Beginning Application Lifecycle Management - the notes

2 minute read

It is my note about “Beginning Application Lifecycle Management”, a book from Joachim Rossberg, published by www.apress.com.

As the title said, the book covers basic concepts of Application Lifecycle Management (ALM). The main flow of the book shows why ALM matters, and what technologies are available over the history of application development. Then the authors focus on the Agile methodologies and the many implementations around.

I feel the book is easy to read, even with beginners. For me, I could connect all pieces of knowledge into an overview of DevOps, in which area I have been working for a few years. The followings are some notes I think relevant to me.

The why

The authors proved by explanations and examples that changing is a must for every organization in the modern business environment. The word “business” nowadays not only about the commercial part but include all functions across the organization. In that condition, organizations must ensure the following three pillars: process, business rules, and information.

Then, the era of manual tasks has passed. Business software is built for turning business needs and opportunities into business value. The main challenge for this is the globalization of business that forces the development to become more agile.

A project is defined to be successful must fulfill three conditions:

  • The project delivered on time
  • The project delivered on budget
  • The project goal met

What hinders the project from success:

  • The gap between business and IT (security/availability/scalability v.s business processes)
  • The development process: must be simple and transparent under the tools, so developers can focus on the work but still follow the processes. Nowadays, processes must be flexible too
  • Geographic spread
  • Synchronization of tools
  • Resource management
  • Project size

Then researchers say about ten reasons that lead to a successful project:

  1. User involvement
  2. Executive management support
  3. Clear business objectives
  4. Optimizing scope
  5. Agile process
  6. Project manager expertise
  7. Financial management
  8. Skilled resources
  9. Formal methodology
  10. Standard tools and infrastructure

The what

ALM includes three parts, in which later can be combined into a unified view:

  • Porfolio rationalization
  • Software development lifecycle
  • Operations

For non-function qualification, the three pillars of traditional ALM are Traceability, Process Automation, Visibility. The modern ALM adds two more pillars including Work planning and Collaborator. And due to the additional pillars, the application development must go agile and switch from requirment-driven work to backlog-driven work.

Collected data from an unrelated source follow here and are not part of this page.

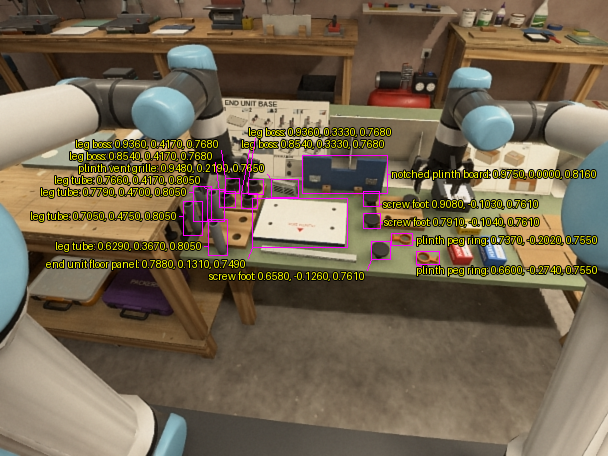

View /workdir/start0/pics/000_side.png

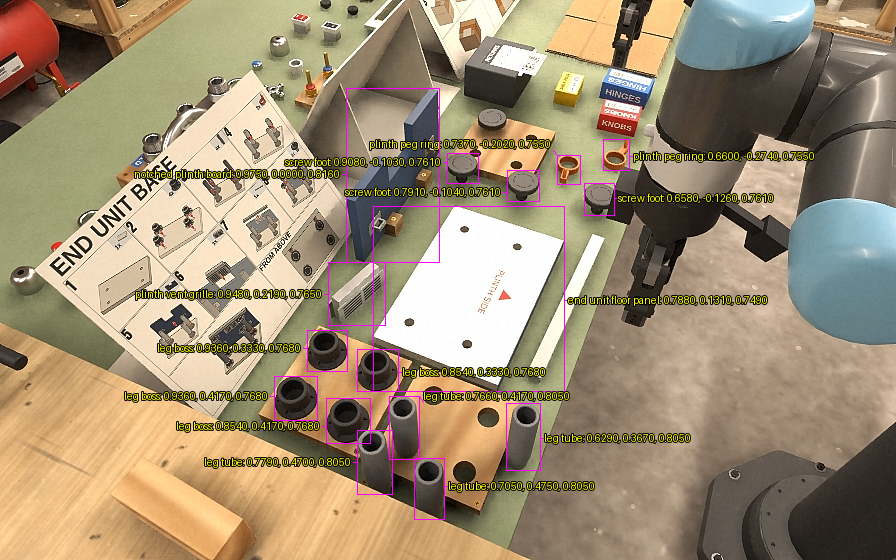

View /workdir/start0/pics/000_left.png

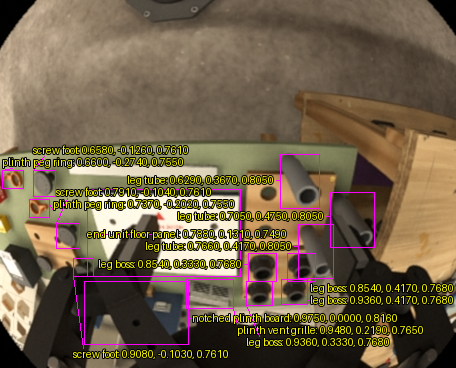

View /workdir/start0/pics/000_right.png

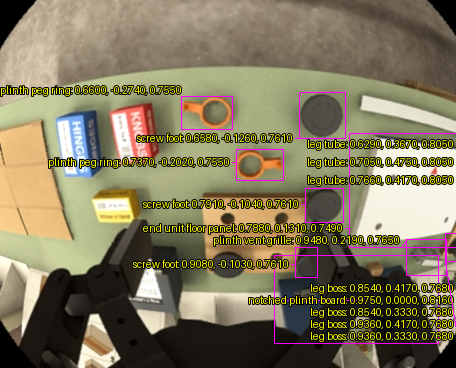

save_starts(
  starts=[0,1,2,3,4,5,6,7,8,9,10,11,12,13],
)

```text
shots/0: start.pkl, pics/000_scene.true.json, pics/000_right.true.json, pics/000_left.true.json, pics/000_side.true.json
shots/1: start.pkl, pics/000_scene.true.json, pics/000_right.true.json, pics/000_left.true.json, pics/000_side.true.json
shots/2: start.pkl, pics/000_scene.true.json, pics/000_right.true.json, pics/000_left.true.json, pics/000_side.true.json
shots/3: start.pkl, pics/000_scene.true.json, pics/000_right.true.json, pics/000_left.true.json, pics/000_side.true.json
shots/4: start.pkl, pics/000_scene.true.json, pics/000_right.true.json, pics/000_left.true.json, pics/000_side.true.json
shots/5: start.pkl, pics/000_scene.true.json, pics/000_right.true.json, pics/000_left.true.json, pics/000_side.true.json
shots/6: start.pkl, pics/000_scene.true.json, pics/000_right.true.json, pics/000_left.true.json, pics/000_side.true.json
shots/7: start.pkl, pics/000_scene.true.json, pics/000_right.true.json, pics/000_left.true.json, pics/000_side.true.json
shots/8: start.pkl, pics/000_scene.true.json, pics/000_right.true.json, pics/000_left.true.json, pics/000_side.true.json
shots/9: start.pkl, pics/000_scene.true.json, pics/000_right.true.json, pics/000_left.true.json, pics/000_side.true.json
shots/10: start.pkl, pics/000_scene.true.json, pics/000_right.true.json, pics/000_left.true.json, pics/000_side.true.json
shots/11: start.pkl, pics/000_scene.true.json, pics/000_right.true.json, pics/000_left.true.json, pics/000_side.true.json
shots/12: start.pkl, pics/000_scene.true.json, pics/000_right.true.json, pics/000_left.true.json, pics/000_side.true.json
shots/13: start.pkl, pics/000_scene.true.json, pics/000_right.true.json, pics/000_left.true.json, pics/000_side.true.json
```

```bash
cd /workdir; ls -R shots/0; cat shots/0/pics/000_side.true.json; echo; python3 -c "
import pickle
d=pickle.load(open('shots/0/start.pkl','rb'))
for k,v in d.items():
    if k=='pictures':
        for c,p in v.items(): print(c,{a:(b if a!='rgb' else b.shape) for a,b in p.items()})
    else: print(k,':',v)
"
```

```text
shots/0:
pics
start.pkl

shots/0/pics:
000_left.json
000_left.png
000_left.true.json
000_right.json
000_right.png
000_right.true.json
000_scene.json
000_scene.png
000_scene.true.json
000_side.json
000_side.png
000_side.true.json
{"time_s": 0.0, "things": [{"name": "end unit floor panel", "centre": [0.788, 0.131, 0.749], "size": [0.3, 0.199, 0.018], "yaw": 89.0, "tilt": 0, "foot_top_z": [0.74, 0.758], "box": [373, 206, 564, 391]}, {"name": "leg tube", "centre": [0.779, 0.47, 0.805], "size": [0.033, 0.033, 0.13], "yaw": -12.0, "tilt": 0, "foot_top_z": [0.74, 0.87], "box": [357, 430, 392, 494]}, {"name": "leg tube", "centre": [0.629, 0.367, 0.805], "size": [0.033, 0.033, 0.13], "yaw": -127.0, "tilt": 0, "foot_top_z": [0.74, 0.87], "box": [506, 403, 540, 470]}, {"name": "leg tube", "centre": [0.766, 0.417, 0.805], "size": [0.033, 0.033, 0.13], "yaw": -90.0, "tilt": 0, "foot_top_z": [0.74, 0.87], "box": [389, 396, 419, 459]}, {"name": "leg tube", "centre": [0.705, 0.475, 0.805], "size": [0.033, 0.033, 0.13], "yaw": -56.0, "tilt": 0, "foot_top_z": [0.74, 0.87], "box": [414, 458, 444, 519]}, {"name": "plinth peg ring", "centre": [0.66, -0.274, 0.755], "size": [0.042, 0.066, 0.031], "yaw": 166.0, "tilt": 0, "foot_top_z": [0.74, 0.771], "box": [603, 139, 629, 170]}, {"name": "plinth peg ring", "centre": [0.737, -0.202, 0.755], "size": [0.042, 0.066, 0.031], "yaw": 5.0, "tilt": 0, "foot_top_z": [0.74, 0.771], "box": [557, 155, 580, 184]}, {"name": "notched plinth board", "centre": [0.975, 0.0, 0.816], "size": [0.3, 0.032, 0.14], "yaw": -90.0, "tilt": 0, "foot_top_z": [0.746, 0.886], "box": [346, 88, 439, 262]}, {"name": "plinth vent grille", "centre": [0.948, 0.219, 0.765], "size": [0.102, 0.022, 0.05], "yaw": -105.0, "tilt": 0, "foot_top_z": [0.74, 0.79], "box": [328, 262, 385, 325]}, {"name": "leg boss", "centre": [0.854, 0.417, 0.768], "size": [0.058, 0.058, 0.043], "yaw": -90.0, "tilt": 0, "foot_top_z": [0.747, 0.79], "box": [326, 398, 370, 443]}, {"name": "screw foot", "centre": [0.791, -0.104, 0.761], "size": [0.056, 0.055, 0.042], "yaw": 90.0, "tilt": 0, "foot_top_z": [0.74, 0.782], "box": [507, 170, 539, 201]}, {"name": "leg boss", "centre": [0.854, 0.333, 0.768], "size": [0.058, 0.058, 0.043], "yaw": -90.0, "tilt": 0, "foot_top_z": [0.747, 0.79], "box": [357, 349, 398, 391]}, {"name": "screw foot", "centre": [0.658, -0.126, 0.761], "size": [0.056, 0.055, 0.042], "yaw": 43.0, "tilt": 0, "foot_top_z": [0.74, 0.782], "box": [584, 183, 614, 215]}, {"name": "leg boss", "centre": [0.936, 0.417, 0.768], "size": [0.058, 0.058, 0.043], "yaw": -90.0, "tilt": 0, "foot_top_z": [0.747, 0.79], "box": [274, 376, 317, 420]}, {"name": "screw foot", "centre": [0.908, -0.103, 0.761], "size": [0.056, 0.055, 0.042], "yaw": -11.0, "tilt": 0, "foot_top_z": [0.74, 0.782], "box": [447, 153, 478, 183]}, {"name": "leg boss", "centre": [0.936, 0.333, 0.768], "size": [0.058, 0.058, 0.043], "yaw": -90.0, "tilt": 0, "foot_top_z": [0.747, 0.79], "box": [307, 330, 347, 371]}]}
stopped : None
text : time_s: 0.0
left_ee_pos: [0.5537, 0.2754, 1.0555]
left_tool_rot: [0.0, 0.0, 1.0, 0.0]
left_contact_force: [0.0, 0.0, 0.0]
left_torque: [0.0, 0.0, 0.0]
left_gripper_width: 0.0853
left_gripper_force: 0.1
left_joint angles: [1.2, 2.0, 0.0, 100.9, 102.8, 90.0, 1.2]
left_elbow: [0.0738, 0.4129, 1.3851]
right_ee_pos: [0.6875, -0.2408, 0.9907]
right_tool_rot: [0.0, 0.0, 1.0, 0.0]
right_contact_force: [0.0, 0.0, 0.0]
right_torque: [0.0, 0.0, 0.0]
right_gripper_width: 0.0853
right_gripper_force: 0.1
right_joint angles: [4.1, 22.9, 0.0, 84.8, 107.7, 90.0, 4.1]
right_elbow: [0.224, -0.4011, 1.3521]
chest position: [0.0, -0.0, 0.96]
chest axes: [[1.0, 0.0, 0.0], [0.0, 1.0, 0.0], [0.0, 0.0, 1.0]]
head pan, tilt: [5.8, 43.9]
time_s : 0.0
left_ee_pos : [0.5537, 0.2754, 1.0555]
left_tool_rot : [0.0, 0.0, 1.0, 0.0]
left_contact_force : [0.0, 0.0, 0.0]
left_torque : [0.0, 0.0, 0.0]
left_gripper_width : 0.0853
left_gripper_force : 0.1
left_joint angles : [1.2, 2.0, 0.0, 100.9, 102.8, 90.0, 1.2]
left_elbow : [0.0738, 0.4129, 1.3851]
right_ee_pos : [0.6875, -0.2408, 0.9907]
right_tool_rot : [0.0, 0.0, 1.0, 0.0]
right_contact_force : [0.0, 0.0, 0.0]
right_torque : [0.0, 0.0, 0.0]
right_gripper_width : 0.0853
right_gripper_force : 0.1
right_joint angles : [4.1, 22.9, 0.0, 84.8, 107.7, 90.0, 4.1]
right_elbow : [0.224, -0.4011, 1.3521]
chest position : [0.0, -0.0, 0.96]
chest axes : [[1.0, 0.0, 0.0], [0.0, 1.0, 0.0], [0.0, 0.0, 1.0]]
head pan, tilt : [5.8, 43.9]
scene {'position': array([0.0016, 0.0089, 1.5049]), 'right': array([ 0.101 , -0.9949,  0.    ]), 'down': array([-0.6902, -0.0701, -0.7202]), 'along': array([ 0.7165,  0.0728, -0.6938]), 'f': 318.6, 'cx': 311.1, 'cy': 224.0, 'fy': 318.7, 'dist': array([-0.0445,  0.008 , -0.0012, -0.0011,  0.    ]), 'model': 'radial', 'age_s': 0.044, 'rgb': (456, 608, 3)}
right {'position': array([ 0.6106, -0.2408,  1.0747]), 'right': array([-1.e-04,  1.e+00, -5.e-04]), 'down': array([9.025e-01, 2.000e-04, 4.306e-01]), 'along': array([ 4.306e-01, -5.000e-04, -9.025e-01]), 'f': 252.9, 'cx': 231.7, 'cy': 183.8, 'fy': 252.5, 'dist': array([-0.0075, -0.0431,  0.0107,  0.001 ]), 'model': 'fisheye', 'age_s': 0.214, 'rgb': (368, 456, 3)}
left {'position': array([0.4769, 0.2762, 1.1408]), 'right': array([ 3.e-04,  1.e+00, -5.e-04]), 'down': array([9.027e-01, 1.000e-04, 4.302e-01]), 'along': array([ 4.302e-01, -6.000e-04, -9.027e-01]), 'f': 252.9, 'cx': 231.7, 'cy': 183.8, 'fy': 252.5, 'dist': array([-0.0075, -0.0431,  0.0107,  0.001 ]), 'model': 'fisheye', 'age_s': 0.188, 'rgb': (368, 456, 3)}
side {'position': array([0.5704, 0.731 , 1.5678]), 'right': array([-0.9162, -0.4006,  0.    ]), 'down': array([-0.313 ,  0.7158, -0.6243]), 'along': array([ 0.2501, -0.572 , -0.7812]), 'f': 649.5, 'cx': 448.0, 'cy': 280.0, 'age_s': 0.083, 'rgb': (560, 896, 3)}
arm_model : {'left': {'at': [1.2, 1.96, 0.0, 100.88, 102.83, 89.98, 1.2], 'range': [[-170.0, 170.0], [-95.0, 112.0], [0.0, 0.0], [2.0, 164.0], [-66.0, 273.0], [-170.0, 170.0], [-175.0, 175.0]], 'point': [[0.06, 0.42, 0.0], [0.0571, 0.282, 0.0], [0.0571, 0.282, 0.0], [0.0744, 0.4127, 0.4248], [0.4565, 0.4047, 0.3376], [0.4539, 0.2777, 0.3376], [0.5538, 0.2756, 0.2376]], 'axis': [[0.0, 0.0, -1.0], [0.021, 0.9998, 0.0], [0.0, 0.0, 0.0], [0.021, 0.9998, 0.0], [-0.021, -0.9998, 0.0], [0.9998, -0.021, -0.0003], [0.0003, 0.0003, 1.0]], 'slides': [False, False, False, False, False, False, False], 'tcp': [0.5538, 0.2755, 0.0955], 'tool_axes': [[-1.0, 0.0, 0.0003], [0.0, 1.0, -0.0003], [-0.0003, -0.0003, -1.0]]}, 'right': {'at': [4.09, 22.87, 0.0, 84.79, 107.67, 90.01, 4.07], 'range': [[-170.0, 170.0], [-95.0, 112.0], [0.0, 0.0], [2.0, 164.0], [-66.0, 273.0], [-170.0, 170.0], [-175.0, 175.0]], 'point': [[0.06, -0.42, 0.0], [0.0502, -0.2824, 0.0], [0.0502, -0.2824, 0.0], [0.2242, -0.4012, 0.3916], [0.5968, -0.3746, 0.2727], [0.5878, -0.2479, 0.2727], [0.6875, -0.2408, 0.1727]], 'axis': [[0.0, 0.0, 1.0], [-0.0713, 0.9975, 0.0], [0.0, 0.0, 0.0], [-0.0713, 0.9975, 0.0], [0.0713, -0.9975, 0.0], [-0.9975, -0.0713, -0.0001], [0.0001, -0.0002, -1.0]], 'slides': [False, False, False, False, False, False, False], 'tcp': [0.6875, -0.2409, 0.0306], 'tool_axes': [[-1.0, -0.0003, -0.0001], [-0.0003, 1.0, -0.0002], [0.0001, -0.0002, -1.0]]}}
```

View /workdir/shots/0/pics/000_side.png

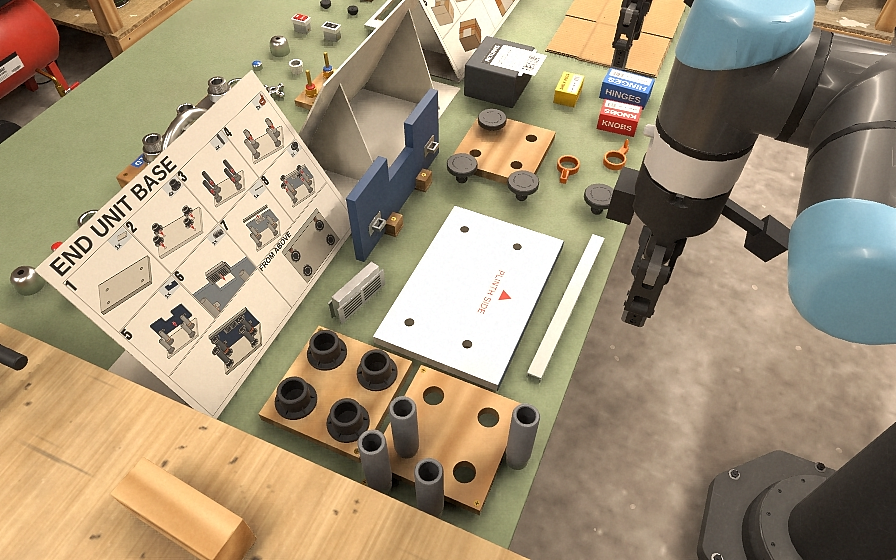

The DevOps concept appears when the need of connecting Development and Operations. With its technologies (Continuous development, continuous integration, continuous operations), DevOps purpose is to optimize the time from the application development until it’s running stably in the production.

The how

The later chapters of the book are all about concrete implementation focusing on Agile methodologies. The two favorite techniques are Scrum for Development and Kanban for Operations. Each pillar of modern ALM is explained very well in defails with examples of common framework from Microsoft, IBM, HP and Atlassian.

Chapter 10 is intesting where author show how we can evaluate our platform and services. For each topic, a list of sample metrics and their meanings clarifies of what we can focus on when setting up the development environment.

At the end, the book is a good starting point for us to further investigate on what we want to apply in our organizations. The concrete implementation, I believe, is much more complex than just a few chapters.